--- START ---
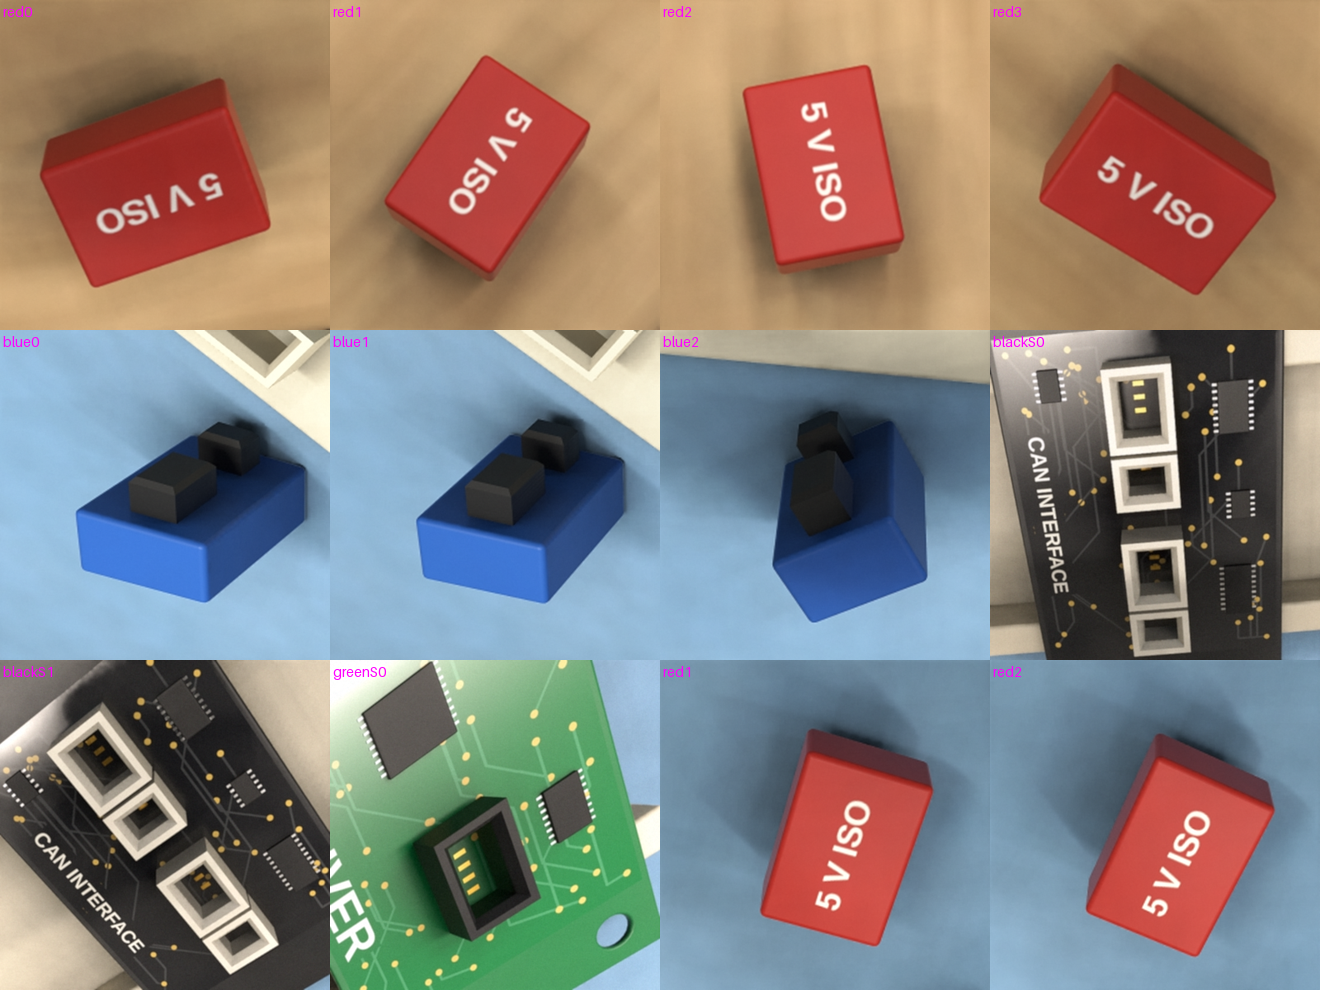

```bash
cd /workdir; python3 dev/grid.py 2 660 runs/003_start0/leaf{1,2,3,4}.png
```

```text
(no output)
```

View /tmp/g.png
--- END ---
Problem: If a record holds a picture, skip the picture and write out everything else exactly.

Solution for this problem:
```bash
cd /workdir; python3 dev/grid.py 2 660 runs/003_start0/leaf{1,2,3,4}.png
```

```text
(no output)
```

View /tmp/g.png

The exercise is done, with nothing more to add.